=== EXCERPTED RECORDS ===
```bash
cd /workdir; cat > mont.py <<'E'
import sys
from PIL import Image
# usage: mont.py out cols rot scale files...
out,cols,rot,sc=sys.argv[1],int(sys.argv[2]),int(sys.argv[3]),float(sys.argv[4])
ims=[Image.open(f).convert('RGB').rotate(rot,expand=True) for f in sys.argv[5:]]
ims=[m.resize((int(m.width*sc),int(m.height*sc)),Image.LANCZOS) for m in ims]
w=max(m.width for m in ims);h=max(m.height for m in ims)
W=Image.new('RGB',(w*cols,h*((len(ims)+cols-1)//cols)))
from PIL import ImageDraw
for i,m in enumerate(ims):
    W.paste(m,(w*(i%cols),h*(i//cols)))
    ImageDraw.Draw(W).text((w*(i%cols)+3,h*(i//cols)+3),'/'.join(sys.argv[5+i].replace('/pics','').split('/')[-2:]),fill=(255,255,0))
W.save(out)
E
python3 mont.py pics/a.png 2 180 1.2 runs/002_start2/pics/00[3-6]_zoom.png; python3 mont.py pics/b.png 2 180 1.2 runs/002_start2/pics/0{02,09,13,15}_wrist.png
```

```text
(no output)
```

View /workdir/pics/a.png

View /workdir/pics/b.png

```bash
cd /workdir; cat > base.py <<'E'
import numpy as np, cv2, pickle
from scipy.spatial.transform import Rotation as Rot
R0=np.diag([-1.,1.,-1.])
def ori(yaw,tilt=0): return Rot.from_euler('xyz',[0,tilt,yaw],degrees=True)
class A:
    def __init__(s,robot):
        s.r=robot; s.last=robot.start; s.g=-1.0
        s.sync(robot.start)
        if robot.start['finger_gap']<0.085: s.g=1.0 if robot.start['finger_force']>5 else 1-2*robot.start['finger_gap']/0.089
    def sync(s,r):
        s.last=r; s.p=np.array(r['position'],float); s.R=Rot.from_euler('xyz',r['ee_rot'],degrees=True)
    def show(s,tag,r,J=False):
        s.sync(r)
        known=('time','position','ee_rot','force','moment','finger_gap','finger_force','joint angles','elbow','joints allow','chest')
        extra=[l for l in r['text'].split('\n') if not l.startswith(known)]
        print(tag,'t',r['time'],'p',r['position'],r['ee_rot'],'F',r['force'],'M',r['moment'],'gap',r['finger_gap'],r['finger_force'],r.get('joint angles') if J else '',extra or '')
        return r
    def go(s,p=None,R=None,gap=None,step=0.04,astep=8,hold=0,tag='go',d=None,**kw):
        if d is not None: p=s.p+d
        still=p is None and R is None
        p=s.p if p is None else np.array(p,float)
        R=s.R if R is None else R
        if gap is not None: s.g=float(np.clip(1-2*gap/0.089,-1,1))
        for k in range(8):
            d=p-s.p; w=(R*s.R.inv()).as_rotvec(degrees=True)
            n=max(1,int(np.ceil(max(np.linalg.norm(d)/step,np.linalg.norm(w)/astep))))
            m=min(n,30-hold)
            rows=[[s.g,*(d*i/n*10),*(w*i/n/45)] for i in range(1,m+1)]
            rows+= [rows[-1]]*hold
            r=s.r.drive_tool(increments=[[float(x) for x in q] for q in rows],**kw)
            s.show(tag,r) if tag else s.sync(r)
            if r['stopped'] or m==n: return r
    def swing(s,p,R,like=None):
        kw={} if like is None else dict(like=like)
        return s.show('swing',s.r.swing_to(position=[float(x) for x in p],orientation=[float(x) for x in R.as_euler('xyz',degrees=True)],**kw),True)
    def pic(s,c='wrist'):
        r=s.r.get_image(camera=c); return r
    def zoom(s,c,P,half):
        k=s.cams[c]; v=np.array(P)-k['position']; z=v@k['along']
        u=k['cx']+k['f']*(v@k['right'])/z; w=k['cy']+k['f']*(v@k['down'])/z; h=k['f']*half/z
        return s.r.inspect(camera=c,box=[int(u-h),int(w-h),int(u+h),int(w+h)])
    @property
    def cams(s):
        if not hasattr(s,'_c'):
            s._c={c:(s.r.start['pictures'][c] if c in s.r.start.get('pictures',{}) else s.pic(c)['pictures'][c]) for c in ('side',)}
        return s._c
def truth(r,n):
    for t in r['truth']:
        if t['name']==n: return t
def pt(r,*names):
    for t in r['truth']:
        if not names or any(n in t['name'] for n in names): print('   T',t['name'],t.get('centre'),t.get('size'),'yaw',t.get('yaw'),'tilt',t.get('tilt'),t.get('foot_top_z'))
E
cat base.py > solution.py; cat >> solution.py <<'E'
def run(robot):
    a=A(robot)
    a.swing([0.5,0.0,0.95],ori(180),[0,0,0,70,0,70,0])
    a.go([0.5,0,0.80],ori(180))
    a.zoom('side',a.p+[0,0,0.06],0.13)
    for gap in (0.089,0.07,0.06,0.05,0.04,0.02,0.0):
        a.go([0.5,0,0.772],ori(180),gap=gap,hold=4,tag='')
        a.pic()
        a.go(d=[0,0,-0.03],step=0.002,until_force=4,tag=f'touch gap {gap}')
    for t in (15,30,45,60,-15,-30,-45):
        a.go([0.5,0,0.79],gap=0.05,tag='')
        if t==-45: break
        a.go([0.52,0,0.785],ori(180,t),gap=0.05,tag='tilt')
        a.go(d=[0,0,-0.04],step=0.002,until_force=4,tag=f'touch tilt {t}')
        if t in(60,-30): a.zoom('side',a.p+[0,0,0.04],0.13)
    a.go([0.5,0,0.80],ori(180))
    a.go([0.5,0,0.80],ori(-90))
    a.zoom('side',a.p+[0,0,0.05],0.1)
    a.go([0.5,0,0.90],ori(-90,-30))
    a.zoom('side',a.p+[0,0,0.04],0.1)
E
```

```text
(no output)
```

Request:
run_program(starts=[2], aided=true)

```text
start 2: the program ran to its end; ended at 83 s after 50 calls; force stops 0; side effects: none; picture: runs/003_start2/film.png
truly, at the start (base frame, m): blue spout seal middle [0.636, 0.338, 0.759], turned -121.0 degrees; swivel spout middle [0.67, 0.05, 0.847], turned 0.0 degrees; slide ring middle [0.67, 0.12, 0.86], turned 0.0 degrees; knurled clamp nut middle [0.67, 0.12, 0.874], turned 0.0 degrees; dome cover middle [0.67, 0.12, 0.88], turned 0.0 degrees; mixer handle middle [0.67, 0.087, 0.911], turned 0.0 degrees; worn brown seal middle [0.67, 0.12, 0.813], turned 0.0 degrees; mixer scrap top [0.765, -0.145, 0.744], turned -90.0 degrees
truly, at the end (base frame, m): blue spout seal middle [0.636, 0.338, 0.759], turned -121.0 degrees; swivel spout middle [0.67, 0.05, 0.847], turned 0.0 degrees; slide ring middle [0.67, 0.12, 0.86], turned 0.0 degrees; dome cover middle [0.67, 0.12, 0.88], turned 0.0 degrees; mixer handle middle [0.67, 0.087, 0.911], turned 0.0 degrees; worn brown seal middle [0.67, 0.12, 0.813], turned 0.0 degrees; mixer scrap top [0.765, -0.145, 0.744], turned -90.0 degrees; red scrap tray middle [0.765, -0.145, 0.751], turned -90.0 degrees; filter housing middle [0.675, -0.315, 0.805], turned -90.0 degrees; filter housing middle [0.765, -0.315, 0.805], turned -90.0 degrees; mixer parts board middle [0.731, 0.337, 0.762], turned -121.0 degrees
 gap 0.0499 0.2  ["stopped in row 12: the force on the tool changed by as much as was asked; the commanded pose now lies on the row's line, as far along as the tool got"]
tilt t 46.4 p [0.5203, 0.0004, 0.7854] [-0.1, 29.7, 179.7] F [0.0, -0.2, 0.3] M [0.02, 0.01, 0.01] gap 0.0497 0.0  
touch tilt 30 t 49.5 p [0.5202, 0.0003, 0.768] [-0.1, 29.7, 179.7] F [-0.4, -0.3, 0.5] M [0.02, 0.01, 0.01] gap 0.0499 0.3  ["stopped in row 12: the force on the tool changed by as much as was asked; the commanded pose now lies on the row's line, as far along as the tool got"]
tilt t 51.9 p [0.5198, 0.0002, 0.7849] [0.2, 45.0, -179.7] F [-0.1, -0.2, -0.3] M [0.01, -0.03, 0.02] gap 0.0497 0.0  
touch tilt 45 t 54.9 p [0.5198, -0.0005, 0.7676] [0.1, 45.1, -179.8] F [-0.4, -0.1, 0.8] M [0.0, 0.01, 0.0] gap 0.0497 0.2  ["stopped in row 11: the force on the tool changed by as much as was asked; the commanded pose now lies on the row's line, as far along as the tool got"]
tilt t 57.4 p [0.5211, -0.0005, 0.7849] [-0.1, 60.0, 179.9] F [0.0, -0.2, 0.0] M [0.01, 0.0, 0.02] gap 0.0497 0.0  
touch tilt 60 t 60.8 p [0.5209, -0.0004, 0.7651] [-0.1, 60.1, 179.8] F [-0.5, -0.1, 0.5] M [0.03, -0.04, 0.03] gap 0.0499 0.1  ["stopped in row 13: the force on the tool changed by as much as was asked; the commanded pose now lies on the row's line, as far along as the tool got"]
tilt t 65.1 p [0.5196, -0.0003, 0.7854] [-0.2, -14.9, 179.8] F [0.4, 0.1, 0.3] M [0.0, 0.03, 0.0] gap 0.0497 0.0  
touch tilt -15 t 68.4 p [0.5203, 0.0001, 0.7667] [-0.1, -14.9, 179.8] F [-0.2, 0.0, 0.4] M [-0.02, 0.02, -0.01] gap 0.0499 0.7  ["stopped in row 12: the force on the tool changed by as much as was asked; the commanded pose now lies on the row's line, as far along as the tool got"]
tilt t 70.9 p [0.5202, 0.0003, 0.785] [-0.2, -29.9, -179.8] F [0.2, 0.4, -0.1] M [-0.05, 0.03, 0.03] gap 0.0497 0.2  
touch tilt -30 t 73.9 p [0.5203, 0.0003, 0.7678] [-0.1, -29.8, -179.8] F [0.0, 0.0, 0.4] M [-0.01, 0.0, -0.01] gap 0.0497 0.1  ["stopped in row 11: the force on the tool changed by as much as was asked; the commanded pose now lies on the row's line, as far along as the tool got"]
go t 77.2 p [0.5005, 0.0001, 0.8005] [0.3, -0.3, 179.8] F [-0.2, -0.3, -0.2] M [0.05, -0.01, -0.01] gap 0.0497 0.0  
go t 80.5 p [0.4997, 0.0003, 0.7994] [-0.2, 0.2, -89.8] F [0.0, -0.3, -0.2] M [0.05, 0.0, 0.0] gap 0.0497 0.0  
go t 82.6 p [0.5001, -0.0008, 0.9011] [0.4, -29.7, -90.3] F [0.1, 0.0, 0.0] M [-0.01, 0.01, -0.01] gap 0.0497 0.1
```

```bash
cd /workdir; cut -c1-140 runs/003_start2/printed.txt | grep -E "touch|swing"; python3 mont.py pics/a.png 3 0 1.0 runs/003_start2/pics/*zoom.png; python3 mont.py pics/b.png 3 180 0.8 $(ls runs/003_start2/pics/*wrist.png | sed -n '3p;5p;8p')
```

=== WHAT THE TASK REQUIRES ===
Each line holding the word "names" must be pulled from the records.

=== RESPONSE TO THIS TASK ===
def pt(r,*names):
        if not names or any(n in t['name'] for n in names): print('   T',t['name'],t.get('centre'),t.get('size'),'yaw',t.get('yaw'),'tilt',t.get('tilt'),t.get('foot_top_z'))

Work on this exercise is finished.